Analysis of “Performance of a Factory-Calibrated,Real-Time Continuous Glucose Monitoring System in Pediatric Participants With Type 1 Diabetes”

The use of continuous glucose monitoring (CGM) systems changed dramatically the way people with diabetes, caretakers, and diabetes teams look at their glucose values. Since then studies have shown that glycemic control, as measured in A1c, frequency and duration of hypoglycemia, and glycemic variability have improved, especially in adults. In children and adolescents, this could not been shown to that extent, and reasons stated to underlie this include inaccuracy of the sensor and impracticability, among others.^1,2

In the study of Welsh and coauthors (in this issue), the performance of a new CGM sensor was assessed as determined by different measurements of accuracy in children and adolescents with T1D. A special feature of the G6 sensor is that it is factory calibrated and therefore does not need calibration by the people with diabetes, which adds tremendously to its practicability. Also, a longer wear time of 10 days, an improved insertion device, and noninterference with acetaminophen, a drug widely used in pediatrics, are further properties of the new device. As the duration of use of CGM devices is directly correlated with improvement of glycemic control, these so-called soft qualities contribute to the success of sensor use. ³

The accuracy assessment of the sensor by comparing estimated glucose values (EGV) from sensor data with temporally matched YSI data as well as trend accuracy assessment by comparing rate of change (RoC) over a wide range of glucose concentration are an established and widely used method. The levels of glucose concentrations used here are clinically relevant, but especially the RoC assessments are of special interest, as the interpretation and use of RoC as depicted as trend arrows on the CGM devices are more and more coming into focus of clinical work.^4,5

Accuracy of CGM sensor expressed as MARD is standard, but the expression as the proportion of the paired values within the ±20% or ±20 mg or even 15/15% is more meaningful for people with diabetes. ⁶ Both being well over 90% (20/20% with 96.2% and 15/15% with 91.1%) show a trustworthy accuracy for clinical and day to day use. This is so important because people with diabetes base their treatment decisions on these values at least since the nonadjunctive claim and the CGM systems will also being used more and more as an essential part in closed loop systems. Since this sensor also needs some run-in time, the results on day 1 of sensor use are, in all categories, less accurate compared to those of the following days, which can be of great relevance and is somehow disturbing as people with diabetes of course rely on the sensor data on day 1 as well. The same holds true for the comparative inaccuracy in the low range (<70 mg/dL) with values of 92.6% for 20/20% and 81.5 for 15/15% as well as a MARD of 13.3. This is also known for other CGM systems but still annoying for people with diabetes because especially low glucose values are disturbing, cause fear, and often need fast treatment decisions. ⁷

A overall MARD of 7.7 confirms these data only but is not so easy to translate into day-to-day relevance. Using the surveillance error grid analysis in this assessment can be of more relevance as it depicts the risk of inappropriate treatment decisions because of an inaccurate measurement. Welsh and coauthors present that nearly 99% of the measurements showed no risk (92%) or a slight lower risk (7.6%). Therefore, the risk for people with diabetes (or closed-loop systems) to make an inappropriate treatment decision based on the measurements with this CGM system is very low.

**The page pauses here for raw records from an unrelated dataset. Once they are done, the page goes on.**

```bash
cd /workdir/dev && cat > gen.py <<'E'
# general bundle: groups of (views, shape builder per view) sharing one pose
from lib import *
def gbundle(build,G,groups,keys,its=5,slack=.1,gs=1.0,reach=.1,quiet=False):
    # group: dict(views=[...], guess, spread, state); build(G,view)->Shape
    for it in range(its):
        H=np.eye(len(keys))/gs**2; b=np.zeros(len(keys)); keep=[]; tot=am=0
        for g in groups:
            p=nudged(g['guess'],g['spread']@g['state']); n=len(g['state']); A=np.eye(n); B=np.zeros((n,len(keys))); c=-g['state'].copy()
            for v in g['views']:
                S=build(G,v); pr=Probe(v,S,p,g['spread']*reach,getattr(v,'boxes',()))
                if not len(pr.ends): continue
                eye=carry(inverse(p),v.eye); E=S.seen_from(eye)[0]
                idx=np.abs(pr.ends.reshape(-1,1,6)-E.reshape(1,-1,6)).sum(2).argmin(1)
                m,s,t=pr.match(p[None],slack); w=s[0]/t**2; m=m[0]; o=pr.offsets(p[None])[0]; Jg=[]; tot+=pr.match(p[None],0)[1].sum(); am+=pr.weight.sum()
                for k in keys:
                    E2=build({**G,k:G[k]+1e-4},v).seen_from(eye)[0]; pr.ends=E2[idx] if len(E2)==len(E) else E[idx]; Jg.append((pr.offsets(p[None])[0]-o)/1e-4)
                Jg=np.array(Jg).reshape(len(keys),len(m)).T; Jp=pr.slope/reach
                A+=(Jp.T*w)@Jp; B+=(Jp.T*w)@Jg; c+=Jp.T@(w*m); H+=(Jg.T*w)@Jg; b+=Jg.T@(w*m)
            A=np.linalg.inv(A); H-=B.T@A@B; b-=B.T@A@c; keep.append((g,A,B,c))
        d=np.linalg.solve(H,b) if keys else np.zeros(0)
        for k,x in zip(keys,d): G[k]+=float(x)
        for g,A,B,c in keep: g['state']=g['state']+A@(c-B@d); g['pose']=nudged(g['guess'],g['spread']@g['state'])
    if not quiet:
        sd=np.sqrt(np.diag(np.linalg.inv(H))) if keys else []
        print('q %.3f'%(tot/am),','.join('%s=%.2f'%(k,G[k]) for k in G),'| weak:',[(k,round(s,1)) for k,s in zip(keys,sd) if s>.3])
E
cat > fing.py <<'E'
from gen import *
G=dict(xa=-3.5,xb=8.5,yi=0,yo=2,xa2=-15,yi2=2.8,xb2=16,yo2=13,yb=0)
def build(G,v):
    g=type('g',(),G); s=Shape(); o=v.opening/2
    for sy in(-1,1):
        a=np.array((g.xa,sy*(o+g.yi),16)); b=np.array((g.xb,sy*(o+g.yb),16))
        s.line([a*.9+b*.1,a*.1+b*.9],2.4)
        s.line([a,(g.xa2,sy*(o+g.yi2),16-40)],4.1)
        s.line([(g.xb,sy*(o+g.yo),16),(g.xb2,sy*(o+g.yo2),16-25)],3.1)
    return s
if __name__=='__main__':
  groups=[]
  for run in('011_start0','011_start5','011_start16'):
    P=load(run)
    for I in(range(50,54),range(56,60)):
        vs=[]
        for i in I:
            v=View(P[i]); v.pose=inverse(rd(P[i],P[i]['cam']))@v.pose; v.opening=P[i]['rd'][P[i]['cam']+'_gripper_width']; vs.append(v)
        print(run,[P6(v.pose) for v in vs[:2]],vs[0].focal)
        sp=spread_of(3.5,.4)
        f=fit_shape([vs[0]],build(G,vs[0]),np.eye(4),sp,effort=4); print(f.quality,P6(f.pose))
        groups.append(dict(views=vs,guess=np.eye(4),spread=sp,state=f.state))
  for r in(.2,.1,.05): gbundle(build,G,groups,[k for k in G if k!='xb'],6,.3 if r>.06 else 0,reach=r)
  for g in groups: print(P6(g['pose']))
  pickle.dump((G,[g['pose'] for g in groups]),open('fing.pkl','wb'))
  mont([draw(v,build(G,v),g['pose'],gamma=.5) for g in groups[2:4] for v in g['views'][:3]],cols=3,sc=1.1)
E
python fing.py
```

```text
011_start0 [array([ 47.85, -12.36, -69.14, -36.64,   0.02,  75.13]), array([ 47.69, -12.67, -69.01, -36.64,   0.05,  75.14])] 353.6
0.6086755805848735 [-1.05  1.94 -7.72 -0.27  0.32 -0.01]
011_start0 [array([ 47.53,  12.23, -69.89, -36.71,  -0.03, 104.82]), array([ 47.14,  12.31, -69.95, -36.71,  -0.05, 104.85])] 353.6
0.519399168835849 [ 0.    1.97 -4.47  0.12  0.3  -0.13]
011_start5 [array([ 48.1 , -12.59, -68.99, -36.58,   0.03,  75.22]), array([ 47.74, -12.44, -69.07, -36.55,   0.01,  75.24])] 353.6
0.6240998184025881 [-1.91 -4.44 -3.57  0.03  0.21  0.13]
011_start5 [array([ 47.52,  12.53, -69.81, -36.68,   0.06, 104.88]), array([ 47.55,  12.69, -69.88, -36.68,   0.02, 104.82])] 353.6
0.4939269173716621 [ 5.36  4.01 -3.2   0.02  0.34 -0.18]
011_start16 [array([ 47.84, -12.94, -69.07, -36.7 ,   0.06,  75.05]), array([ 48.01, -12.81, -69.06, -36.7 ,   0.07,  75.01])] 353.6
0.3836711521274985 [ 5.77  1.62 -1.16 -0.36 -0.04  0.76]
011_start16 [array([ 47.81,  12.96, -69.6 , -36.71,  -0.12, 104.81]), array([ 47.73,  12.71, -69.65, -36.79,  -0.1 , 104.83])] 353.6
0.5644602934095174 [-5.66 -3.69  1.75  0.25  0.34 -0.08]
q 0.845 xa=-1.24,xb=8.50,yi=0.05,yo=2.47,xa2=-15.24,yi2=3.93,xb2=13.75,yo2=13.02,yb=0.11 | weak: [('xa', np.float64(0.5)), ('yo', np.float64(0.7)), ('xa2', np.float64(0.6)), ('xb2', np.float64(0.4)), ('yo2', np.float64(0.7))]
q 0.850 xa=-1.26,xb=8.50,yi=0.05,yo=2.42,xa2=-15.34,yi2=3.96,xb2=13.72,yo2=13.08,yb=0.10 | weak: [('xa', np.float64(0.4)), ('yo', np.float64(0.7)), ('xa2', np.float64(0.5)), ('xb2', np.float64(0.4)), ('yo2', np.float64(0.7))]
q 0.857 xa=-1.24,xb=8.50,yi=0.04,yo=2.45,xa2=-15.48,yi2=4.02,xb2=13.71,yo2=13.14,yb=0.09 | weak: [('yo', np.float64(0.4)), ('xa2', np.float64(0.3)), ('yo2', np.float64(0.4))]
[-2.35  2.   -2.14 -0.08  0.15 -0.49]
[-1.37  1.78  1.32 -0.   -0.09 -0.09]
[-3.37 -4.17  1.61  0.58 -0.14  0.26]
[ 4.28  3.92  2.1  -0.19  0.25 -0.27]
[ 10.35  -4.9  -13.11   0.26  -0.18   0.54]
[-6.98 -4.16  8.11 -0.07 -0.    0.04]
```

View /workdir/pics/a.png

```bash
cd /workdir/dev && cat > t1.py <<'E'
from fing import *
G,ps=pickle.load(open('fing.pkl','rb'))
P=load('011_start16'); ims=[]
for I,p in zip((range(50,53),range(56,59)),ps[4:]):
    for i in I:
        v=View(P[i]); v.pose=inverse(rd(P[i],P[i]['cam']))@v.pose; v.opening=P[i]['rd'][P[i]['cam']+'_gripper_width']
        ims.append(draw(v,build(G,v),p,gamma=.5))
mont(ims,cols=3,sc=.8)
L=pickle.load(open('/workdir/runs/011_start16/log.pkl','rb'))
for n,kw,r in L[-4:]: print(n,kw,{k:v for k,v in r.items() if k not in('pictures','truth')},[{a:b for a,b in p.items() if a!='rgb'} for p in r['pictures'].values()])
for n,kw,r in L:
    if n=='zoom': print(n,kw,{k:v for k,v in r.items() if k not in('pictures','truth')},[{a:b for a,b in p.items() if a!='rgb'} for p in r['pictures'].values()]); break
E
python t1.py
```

The assessment of RoC accuracy showed again good results with over 95% in the 20/20% range, except for fast falling values, range <–2 mg/dL/min, with only 81.8% in 20/20%. This is again relevant in a clinical setting as fast falling glucose values compel people with diabetes to action and inaccuracy in RoC might force them to inappropriate treatment decisions. Recommendations on how to react to trend arrows appropriately are being developed, and the results of the treatment adjustments depend naturally also on the accuracy of RoC.

Despite these limitations, a factory-calibrated rtCGM system with the demonstrated accuracy and a wear time of 10 days represents a great step forward in the treatment of diabetes in children and adolescents. The fact that the study was performed and sponsored by the company manufacturing the device can be called a limitation but should not per se contest it. But one should not overlook other reasons for not using CGM in children and adolescents apart from sensor inaccuracy and nuisance alarms from glucose values that are implausible. Size of the sensor and pain during insertion of the sensor, size of the transmitter, as well as so-called “data-overload” because of the continuous glucose monitoring and changes of the RoC are topics that cannot be neglected. People with diabetes, their families, and their caretakers have to be educated and trained to use this information the right way; this would be done best in a structured teaching course and ongoing close consultations, at least in the beginning. ⁸ All stakeholder in the field must ensure that this technology is made available and will be reimbursed to all patients in need and with the right indications. Studies with the right and meaningful parameters on glycemic control as well as patient-reported outcomes (PRO) will be needed for this and are under way, as stated by the authors.

The study of Welsh and coauthors shows in a well-designed and -performed study very good results on accuracy of a new, factory-calibrated sensor that will help children and adolescents with their families to cope with the burden of T1D.